With our products, we can see what people are really searching for, not just what is being offered back to them in a presentation on a website or even in a store. We see exactly what is being searched, which gives us insights into what is happening for trends and what shoppers are looking for. We see differences in different parts of the country, too. Although very similar at any given time, generally, the top three lipsticks that are searched and tried are almost the same throughout the country, but the actual order of shades is very different. New York is bolder; the South is a little bit soft; Texas is a little more intense in the oranges and the peaches.
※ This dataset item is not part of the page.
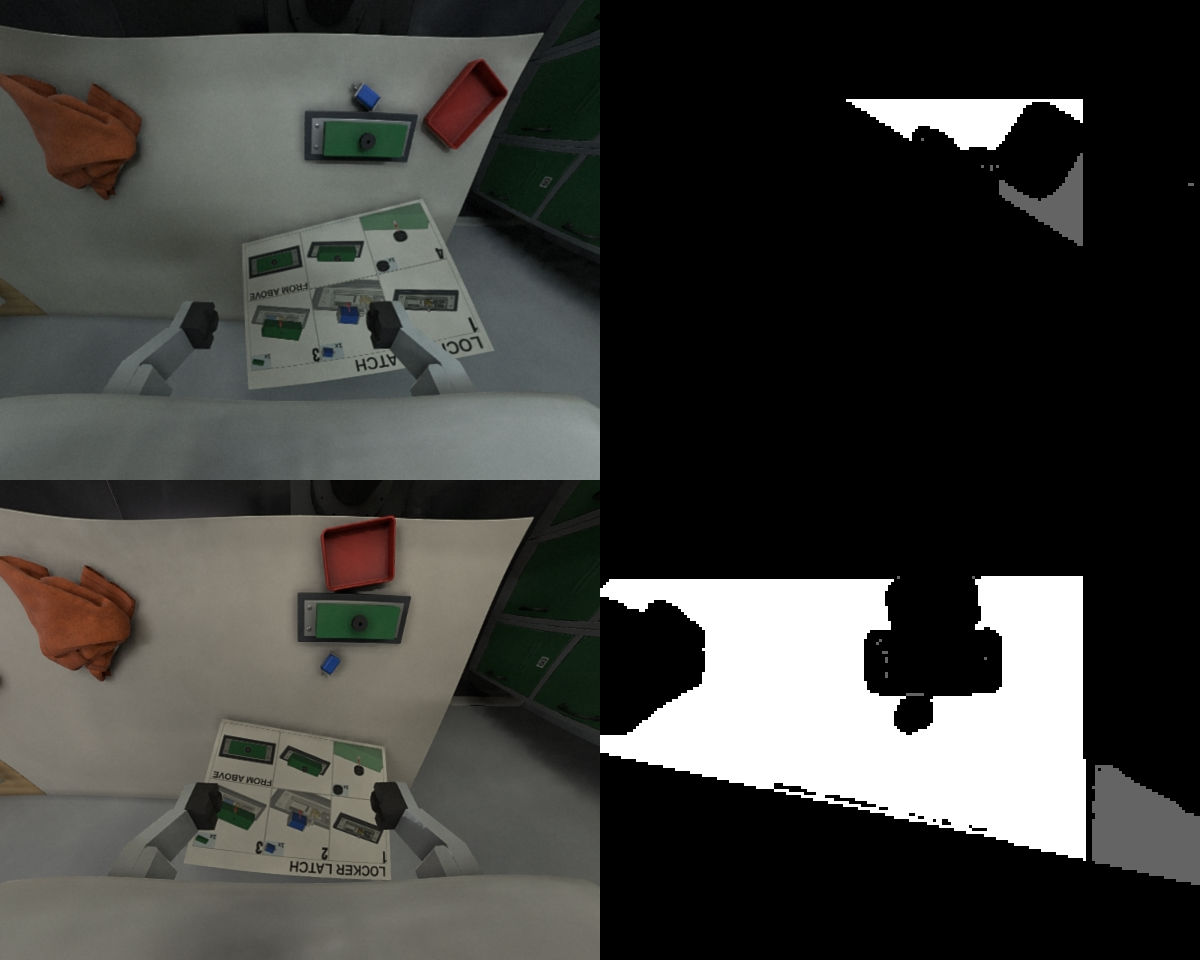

FaceCake is very deep into analytics and metrics; we are always looking at what is happening. We have a patent on the process of marketing back to someone using their own image. We are able to, if you would like, show you yourself in recommended products. We can present that back to you, tailored to you, to what your preferences are, to relevant products. For example, I have very dark hair and I am not interested in hair products that will highlight my hair or make it lighter. I want to know what will make dark hair shiny. If I receive a promotion about blonde hair, it is not relevant to me and would not engage me. Now, let’s say I am not actively shopping for something for my hair, but if I see something that says, “Brunettes, get shine like you wouldn’t believe,” then that is interesting to me. That is the kind of intuitive platform that we have; we are making it relevant to the user.

It is helpful to users to have the ability to interact with product without risk and receive a personalized experience. We marry these two aspects in a way that keeps users engaged. They feel like they are getting what they need from our application.